HTTP service restrictions?

Hi,

I currently have an IMP set-up to post a HTTP request to my site every minute. But after some time this just some time this will just stop. I can’t seem to find anything in my code that would cause this to happen, as it’s pretty light weight. Is there a limit to the number of request that can me made in a specific period ? or any known issues in general?

Thanks
Anand

No, that should be working just fine. Have you put server.log’s in your imp to check the imp is still firing every minute?

Hi Hugo,

Looked into this a bit more and the issues doesn’t seem to be related to HTTP at all. The imp is waking and running the call back, however, I have some condition in there that uses the clock() function to determine if a certain amount of time has passed before the http request should happen.

Example:
`
u32UpdateTime <- 0;

function something_has_happened()
{
u32UpdateTime = clock();
}

function update_function()
{
//if more that 4 seconds have elapsed after data has been extracted (without change)
if (clock() - u32UpdateTime > 4)
{
local display1 = “”;
local display2 = “”;

     output.set(display1 + display2);    
     server.show("Value: " + display1 + display2);
 }
 server.log("wakeup : " + time_stamp );

 //Wake-up in 60 seconds
 imp.wakeup(60, hour_update);

}

hardware.pin7.configure(DIGITAL_IN, something_has_happened);
update_function();
`

The premise here is that i’m using the clock to check that something been stable for 4 seconds before I send it out. But it appears that after some time the condition just stops evaluating to true.

To clarify, the clock() function returns a floating point number of seconds since device boot ? So wrap around shouldn’t be an issue for some time ?

Thanks
Anand

It’s reported to Squirrel as a float, but the actual system timer that it’s using, under the hood, is a U32 in microseconds. (It’s a bit pointless it being in microseconds, as it’s only actually updated every 100Hz.) This means that yes, sadly, clock() wraps horribly after about 4,295 seconds, or less than an hour and a quarter.

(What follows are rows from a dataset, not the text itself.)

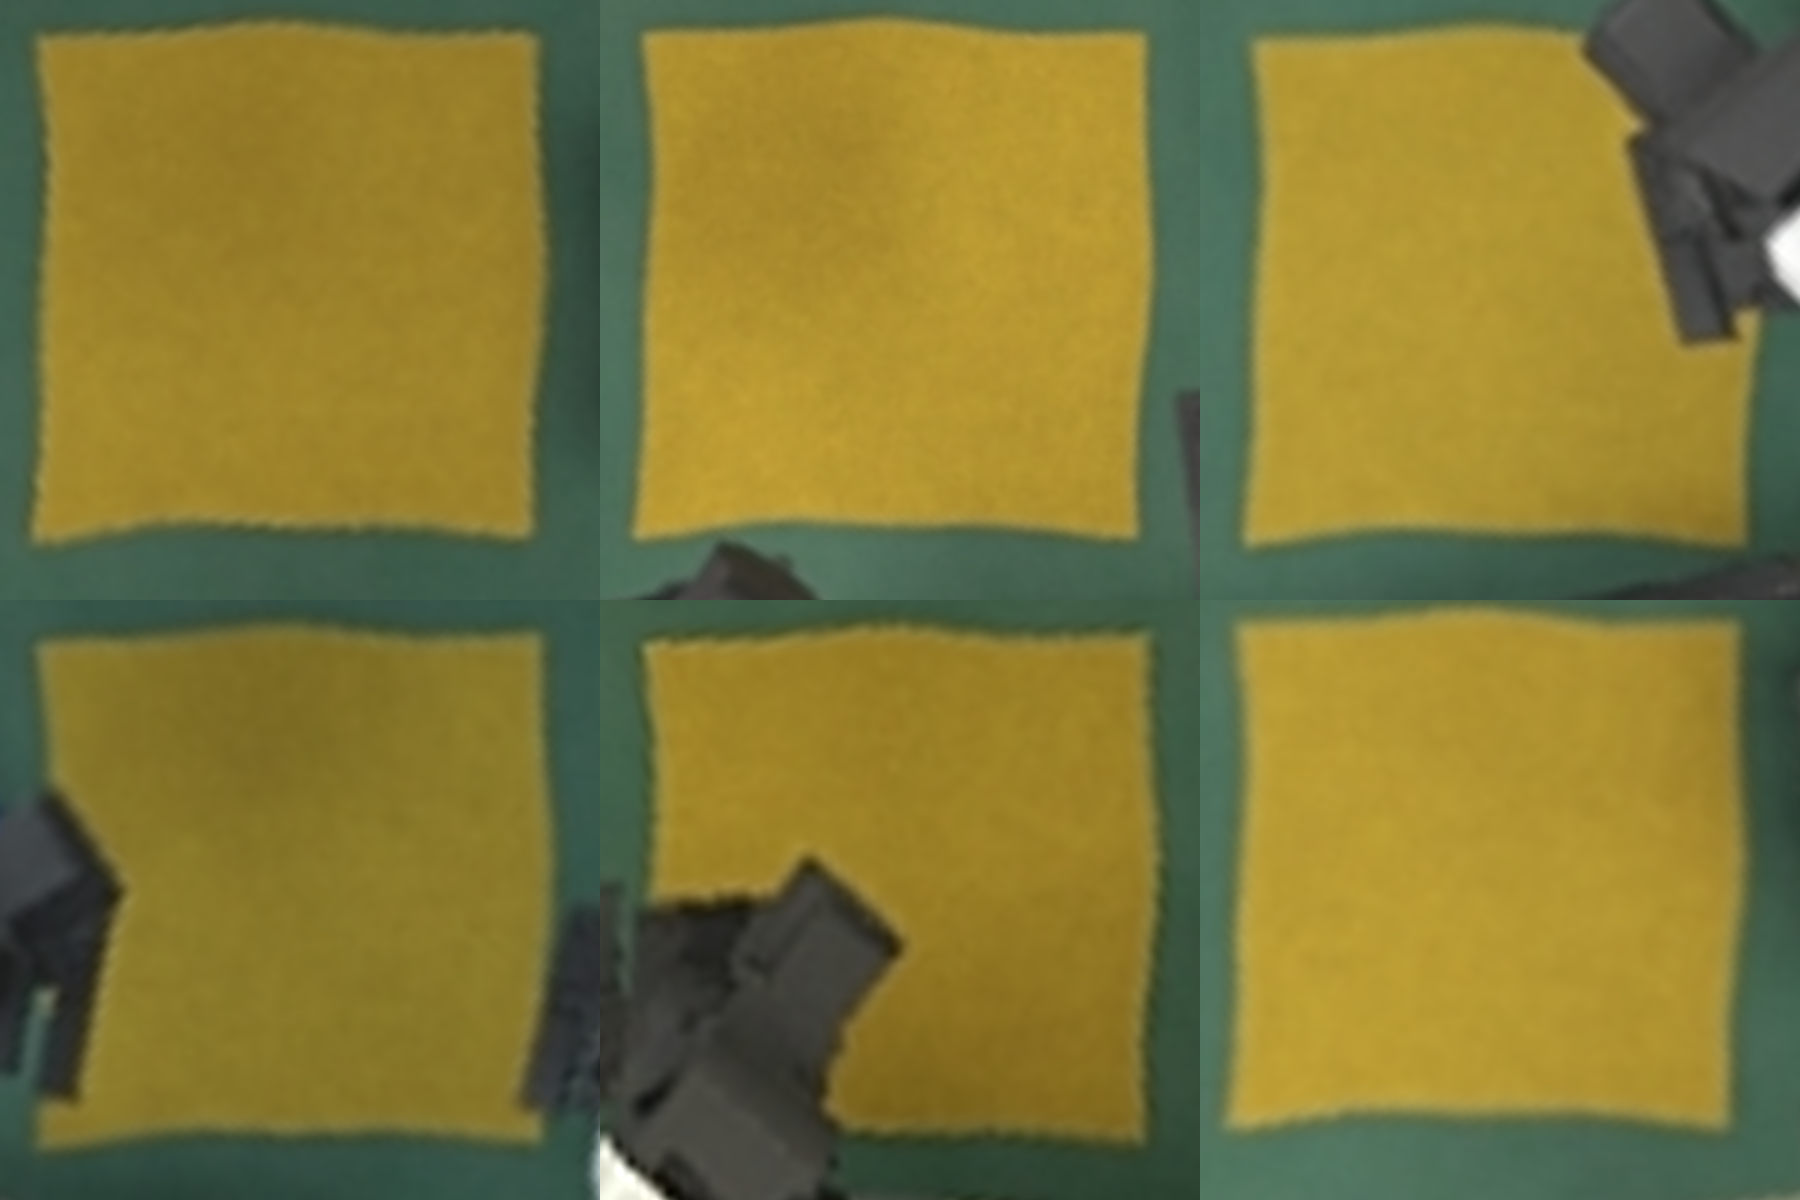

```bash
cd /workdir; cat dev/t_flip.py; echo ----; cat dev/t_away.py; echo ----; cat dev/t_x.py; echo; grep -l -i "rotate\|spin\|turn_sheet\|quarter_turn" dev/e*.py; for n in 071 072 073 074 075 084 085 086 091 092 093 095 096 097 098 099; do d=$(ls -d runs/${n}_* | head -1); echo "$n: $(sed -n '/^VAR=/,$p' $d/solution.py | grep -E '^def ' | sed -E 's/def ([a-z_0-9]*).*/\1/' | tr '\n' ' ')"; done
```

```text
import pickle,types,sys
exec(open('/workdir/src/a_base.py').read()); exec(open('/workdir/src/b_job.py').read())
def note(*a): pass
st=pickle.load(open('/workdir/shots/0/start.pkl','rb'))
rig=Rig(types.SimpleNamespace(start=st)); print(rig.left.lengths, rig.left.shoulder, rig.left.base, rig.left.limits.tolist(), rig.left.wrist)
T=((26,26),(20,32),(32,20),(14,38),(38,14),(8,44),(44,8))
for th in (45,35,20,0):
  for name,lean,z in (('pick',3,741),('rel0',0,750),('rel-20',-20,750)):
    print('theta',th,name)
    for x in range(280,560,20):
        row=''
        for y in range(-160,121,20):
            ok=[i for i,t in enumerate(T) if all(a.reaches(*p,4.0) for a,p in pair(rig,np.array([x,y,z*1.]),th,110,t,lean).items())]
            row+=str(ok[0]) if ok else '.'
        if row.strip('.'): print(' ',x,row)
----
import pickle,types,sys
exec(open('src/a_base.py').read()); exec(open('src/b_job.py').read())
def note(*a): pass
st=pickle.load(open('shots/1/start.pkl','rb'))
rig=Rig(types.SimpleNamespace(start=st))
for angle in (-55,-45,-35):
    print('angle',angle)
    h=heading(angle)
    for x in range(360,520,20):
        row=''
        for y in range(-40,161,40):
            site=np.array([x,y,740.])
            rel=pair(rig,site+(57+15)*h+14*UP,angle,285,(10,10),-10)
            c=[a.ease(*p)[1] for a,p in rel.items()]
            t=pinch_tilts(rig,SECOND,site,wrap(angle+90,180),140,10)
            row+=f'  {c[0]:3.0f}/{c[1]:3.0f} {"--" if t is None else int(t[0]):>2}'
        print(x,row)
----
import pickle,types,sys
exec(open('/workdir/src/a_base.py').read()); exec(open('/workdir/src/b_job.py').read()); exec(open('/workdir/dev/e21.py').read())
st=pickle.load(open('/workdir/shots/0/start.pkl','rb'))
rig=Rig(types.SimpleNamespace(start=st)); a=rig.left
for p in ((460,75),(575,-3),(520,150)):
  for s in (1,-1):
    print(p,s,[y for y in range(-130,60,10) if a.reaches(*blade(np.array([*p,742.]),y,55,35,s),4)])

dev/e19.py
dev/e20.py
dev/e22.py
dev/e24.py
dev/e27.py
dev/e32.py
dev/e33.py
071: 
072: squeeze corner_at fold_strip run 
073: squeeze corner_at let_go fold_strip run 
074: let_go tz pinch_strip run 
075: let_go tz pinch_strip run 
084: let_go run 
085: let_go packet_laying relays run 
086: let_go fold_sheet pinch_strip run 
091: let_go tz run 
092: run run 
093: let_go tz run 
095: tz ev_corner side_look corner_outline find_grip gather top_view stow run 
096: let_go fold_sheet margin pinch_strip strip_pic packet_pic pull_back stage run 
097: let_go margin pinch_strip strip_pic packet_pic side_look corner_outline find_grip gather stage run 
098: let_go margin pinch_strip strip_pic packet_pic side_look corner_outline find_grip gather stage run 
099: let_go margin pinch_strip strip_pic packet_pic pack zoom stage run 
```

Which I admit makes the clock() facility not particularly useful. If you only care about the time to one-second precision, though, you could use time() instead, which returns the Unix time (seconds since 1970-Jan-1), a value which won’t wrap until 2038, and behaves nicely when it does (i.e. the test
(time() - s32UpdateTime) > 4
continues to work if performed in 32-bit integers).

Peter

Great thanks Peter!
Are there plans for an integer millisecond time that will be exposed ?.. Would be nice as I can handle wrap-around much easier in my code.

Thanks
Anand

Currently the imp only knows the time to centisecond resolution. We do have plans to implement an integer millisecond timer, indeed an int64 microsecond timer – but it’s a large task, that’s currently quite a way down the list, so I’m afraid you can’t expect it in the next release or two.

However we should at least fix clock() so it doesn’t behave so absurdly. We won’t break existing code, so it will still return a float, but if it uses the 32-bit centisecond timer it will only wrap every 497 days which is a bit more like it. Though it’s still a bit of a silly API to start with, because a 32-bit float only has enough precision to deal with 7 decimal significant figures, or 27 hours’ worth of centiseconds, before consecutive values start looking the same. Maybe we should arrange that it wraps at 24 hours; that’s at least a sensible round number.

Peter

Aha. I just tried it. The result of clock() is a clock_t, which is signed, so it wraps after the even less useful 35 minutes 47.48 seconds.

Peter

Would it be simple to expose the centisecond timer as a uint? This will be more usefull until the msec timer is implemented.
Thanks
Anand

OK, that did in fact prove easier than I thought. I expect it’s too late now to make it into the very imminent next release, but it should be in the one after that.